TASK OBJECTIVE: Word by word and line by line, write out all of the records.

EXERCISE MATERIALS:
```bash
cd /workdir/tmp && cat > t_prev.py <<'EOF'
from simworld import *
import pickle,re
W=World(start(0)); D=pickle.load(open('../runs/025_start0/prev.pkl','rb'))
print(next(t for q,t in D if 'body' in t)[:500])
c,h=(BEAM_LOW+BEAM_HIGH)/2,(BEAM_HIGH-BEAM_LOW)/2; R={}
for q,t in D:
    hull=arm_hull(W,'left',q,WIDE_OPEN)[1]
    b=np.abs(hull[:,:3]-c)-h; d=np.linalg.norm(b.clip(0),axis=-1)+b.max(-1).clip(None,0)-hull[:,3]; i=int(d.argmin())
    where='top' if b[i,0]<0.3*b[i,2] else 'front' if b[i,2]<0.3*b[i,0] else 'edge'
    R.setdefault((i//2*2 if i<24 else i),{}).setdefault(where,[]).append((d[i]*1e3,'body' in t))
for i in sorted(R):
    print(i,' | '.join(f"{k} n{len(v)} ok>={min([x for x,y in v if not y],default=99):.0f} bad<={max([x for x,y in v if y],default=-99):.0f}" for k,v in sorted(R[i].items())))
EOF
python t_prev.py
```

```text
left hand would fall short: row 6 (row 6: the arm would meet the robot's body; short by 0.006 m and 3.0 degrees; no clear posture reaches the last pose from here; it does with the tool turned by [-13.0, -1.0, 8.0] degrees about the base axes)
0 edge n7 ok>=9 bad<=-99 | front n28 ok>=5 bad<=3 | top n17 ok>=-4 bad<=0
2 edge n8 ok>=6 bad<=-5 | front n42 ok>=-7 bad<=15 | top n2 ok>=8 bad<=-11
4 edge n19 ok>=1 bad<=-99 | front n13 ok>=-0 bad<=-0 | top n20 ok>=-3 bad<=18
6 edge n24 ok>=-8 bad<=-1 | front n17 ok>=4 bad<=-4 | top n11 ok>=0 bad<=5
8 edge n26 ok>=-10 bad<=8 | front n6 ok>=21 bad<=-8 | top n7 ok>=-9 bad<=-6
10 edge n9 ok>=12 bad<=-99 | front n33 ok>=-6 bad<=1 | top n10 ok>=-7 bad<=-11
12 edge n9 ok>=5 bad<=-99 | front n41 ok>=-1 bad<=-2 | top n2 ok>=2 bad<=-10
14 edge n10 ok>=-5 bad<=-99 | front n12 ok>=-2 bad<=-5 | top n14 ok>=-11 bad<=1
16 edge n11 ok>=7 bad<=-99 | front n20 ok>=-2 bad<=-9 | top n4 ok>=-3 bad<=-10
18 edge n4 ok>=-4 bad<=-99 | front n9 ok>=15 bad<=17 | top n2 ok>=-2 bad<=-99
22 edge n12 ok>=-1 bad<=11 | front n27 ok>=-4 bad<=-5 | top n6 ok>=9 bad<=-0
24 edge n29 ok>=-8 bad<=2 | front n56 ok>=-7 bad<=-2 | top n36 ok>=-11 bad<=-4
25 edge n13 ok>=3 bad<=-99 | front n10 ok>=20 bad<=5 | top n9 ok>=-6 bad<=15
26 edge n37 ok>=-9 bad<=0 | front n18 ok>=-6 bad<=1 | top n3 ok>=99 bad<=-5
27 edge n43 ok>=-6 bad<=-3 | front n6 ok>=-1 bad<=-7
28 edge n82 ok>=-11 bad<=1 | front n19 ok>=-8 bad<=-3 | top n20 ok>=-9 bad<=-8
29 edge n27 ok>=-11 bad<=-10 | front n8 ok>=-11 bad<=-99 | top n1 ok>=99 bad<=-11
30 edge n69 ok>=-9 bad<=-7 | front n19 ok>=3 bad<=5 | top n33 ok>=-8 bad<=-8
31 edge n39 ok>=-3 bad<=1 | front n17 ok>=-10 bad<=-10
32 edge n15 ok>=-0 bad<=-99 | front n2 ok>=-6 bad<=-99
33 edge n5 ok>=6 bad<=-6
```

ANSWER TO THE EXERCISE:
```bash
cd /workdir/tmp && cat > t_prev.py <<'EOF'
from simworld import *
import pickle,re
W=World(start(0)); D=pickle.load(open('../runs/025_start0/prev.pkl','rb'))
print(next(t for q,t in D if 'body' in t)[:500])
c,h=(BEAM_LOW+BEAM_HIGH)/2,(BEAM_HIGH-BEAM_LOW)/2; R={}
for q,t in D:
    hull=arm_hull(W,'left',q,WIDE_OPEN)[1]
    b=np.abs(hull[:,:3]-c)-h; d=np.linalg.norm(b.clip(0),axis=-1)+b.max(-1).clip(None,0)-hull[:,3]; i=int(d.argmin())
    where='top' if b[i,0]<0.3*b[i,2] else 'front' if b[i,2]<0.3*b[i,0] else 'edge'
    R.setdefault((i//2*2 if i<24 else i),{}).setdefault(where,[]).append((d[i]*1e3,'body' in t))
for i in sorted(R):
    print(i,' | '.join(f"{k} n{len(v)} ok>={min([x for x,y in v if not y],default=99):.0f} bad<={max([x for x,y in v if y],default=-99):.0f}" for k,v in sorted(R[i].items())))
EOF
python t_prev.py
```

```text
left hand would fall short: row 6 (row 6: the arm would meet the robot's body; short by 0.006 m and 3.0 degrees; no clear posture reaches the last pose from here; it does with the tool turned by [-13.0, -1.0, 8.0] degrees about the base axes)
0 edge n7 ok>=9 bad<=-99 | front n28 ok>=5 bad<=3 | top n17 ok>=-4 bad<=0
2 edge n8 ok>=6 bad<=-5 | front n42 ok>=-7 bad<=15 | top n2 ok>=8 bad<=-11
4 edge n19 ok>=1 bad<=-99 | front n13 ok>=-0 bad<=-0 | top n20 ok>=-3 bad<=18
6 edge n24 ok>=-8 bad<=-1 | front n17 ok>=4 bad<=-4 | top n11 ok>=0 bad<=5
8 edge n26 ok>=-10 bad<=8 | front n6 ok>=21 bad<=-8 | top n7 ok>=-9 bad<=-6
10 edge n9 ok>=12 bad<=-99 | front n33 ok>=-6 bad<=1 | top n10 ok>=-7 bad<=-11
12 edge n9 ok>=5 bad<=-99 | front n41 ok>=-1 bad<=-2 | top n2 ok>=2 bad<=-10
14 edge n10 ok>=-5 bad<=-99 | front n12 ok>=-2 bad<=-5 | top n14 ok>=-11 bad<=1
16 edge n11 ok>=7 bad<=-99 | front n20 ok>=-2 bad<=-9 | top n4 ok>=-3 bad<=-10
18 edge n4 ok>=-4 bad<=-99 | front n9 ok>=15 bad<=17 | top n2 ok>=-2 bad<=-99
22 edge n12 ok>=-1 bad<=11 | front n27 ok>=-4 bad<=-5 | top n6 ok>=9 bad<=-0
24 edge n29 ok>=-8 bad<=2 | front n56 ok>=-7 bad<=-2 | top n36 ok>=-11 bad<=-4
25 edge n13 ok>=3 bad<=-99 | front n10 ok>=20 bad<=5 | top n9 ok>=-6 bad<=15
26 edge n37 ok>=-9 bad<=0 | front n18 ok>=-6 bad<=1 | top n3 ok>=99 bad<=-5
27 edge n43 ok>=-6 bad<=-3 | front n6 ok>=-1 bad<=-7
28 edge n82 ok>=-11 bad<=1 | front n19 ok>=-8 bad<=-3 | top n20 ok>=-9 bad<=-8
29 edge n27 ok>=-11 bad<=-10 | front n8 ok>=-11 bad<=-99 | top n1 ok>=99 bad<=-11
30 edge n69 ok>=-9 bad<=-7 | front n19 ok>=3 bad<=5 | top n33 ok>=-8 bad<=-8
31 edge n39 ok>=-3 bad<=1 | front n17 ok>=-10 bad<=-10
32 edge n15 ok>=-0 bad<=-99 | front n2 ok>=-6 bad<=-99
33 edge n5 ok>=6 bad<=-6
```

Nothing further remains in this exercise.